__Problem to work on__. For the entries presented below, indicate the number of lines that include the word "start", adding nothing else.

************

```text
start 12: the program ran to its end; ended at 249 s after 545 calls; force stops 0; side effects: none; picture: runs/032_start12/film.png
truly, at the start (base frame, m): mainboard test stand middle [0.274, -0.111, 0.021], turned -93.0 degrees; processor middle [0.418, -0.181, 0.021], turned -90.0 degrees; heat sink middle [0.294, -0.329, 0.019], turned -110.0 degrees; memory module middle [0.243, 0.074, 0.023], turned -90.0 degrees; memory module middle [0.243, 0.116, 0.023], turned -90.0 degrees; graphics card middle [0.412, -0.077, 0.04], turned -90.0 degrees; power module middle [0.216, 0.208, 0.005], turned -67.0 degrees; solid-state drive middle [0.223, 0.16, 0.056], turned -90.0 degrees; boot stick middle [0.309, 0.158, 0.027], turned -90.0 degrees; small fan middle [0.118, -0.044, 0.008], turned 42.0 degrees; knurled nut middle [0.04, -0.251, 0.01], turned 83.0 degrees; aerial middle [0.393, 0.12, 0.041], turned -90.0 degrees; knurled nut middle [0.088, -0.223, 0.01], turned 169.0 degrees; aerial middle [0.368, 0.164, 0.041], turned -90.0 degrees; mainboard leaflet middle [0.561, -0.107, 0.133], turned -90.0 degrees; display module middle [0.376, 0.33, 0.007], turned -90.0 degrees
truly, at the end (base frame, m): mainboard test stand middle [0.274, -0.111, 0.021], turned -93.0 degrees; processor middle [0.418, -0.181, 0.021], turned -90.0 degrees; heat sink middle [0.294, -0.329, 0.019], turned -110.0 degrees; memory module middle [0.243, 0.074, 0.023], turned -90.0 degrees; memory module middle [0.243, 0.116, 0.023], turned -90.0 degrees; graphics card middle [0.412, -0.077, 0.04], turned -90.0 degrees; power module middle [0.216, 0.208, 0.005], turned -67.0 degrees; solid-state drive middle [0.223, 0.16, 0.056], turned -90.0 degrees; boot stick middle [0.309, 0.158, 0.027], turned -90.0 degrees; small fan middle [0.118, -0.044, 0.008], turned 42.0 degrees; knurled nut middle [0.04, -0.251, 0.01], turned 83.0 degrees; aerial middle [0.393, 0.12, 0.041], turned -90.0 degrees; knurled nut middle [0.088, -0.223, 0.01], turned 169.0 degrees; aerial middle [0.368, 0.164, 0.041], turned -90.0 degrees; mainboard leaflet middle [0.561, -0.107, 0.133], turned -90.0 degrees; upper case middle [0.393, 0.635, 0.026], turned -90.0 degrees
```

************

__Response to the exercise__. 2